In other words, the E–R model serves as the conceptual-level blueprint from which a relational data model can be created.
The relational model stores data in the form of a table or relation.
Relation – A relation is an abstract, unordered collection of data with no duplicate records.
- Each attribute has a data type that specifies the kind of values it can hold.
- It is a set of tuples (rows).
- Attributes (columns) define the properties of a real-world object or entity.
Table – A table is the physical implementation of a relation.
- The records in a table are ordered in the database using an index.
- It consists of rows and columns.
- Unlike a relation, a table can allow duplicate records.
Entity – A single real world object represented as one row or a tuple is called an entity.
For example,
Student( id, name, age); is relation.
(100, "Raju", 23) is an entity.Entity Set – A set of entities is called entity set and it shares common attributes and represented by relation or table.

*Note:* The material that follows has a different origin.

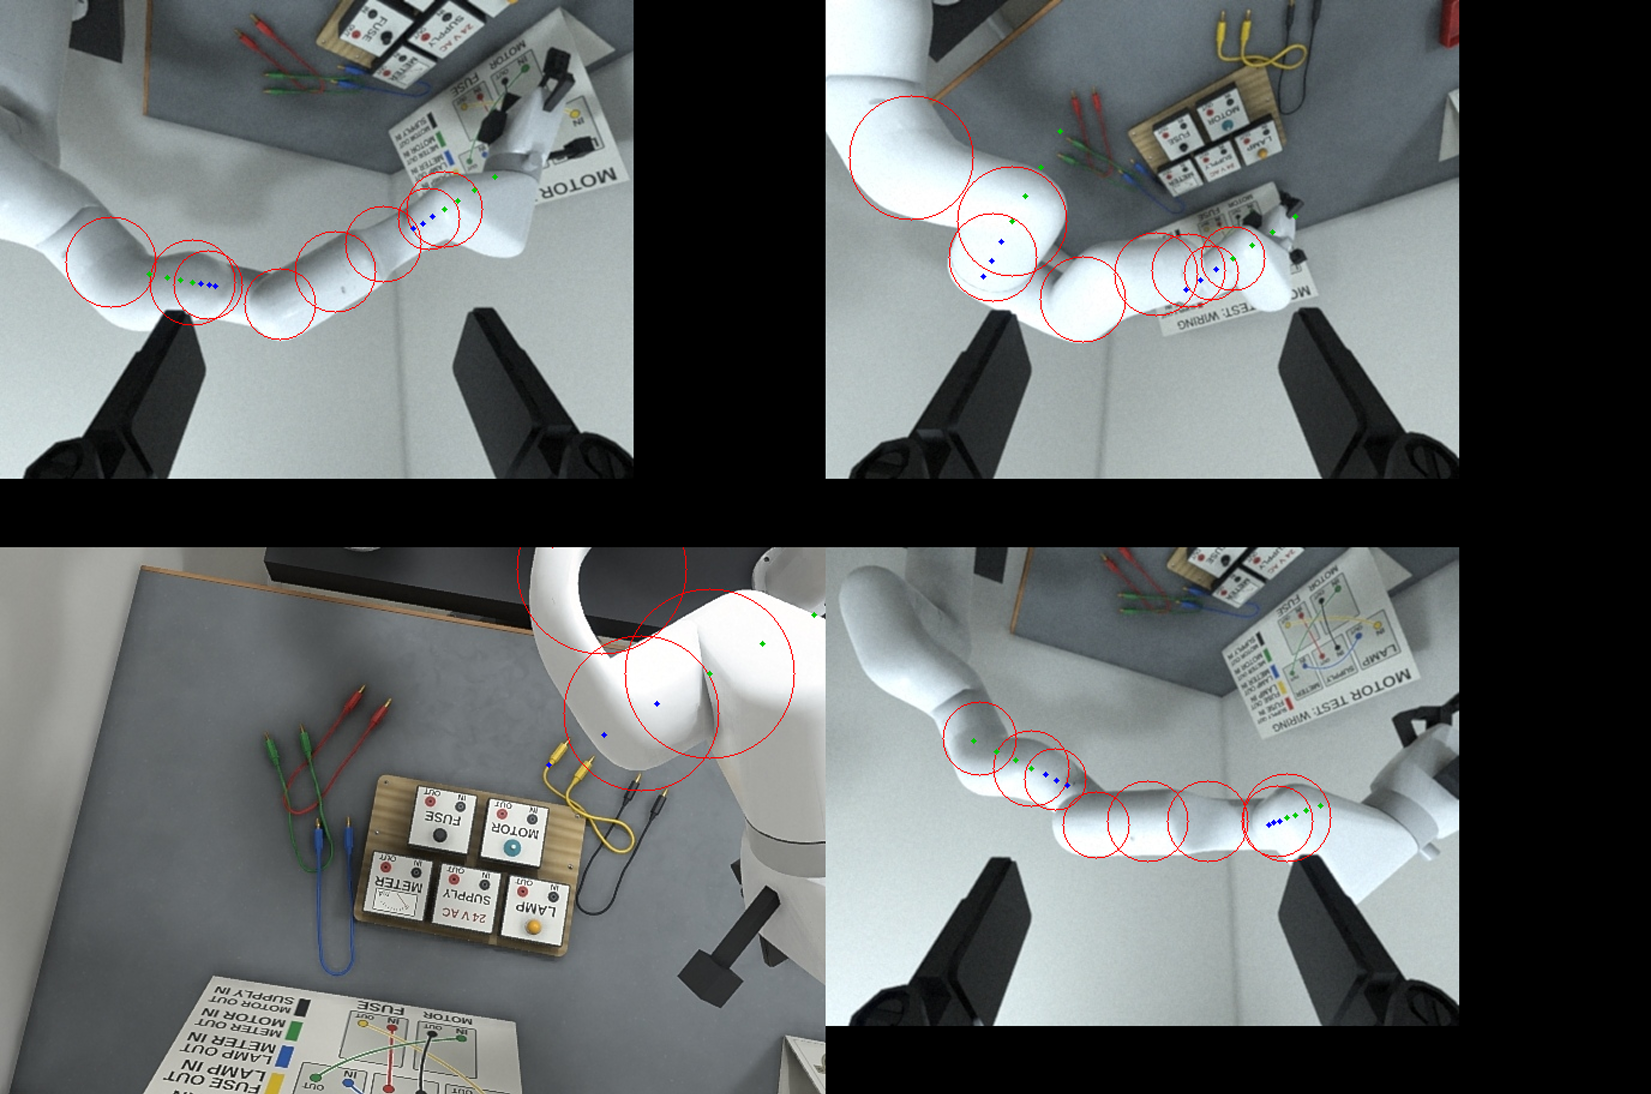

Entity set is similar entities with different data values for same attributes.
The database items in relational model are records. A set of records with similar attributes are called relations or tables.

The above E-R model shows a conceptual school database with two entity sets – Teacher and Student.
The data is stored as tables with rows and columns in the database.
For example,


Relationships in Relational Model
Compared to hierarchical model and the network model, the relational model is more flexible. Yet, it employs data abstraction at all levels and provide data integrity and security.
The relationships in relational model is supported by cardinality ( number of entities in the relation). It supports following models:
- One-to-One (1:1)
- One-to-Many (1:N)
- Many-to-One (N:1)
- Many-to-Many (N:M)
Advantages of Relational Model
The relational model has many advantages.
- Simplicity – It is simple to use. The storage is in the form of table with rows and columns.
- Data Integrity – Each table has constraints such primary keys, and rules for attributes which maintain high accuracy in storing data.
- Data independence – Each level of this model is independent of high levels.
- Transactions are ACID compliant – Each transaction either complete successfully or fail and do nothing. The follow ACID properties – Atomicity, Consistency, Isolation, and Durability.
- Flexibility – Unlike Hierarchical model, or Network model, we can easily update tables and records.
- SQL – Relational model provides special query language to retrieve information from the database.
In future posts, you will only learn about Relational data model.
Summary
Data model is about how data is structured, organized, and represented in database systems. There are three levels of data model.
- Conceptual
- Logical
- Physical
There are different types of logical models in database system. The three main types are:
- Hierarchical model – Stores data as a tree based structure.
- Network model – stores data as a graph-like structure.
- Relational model – stores data in tables with rows and columns.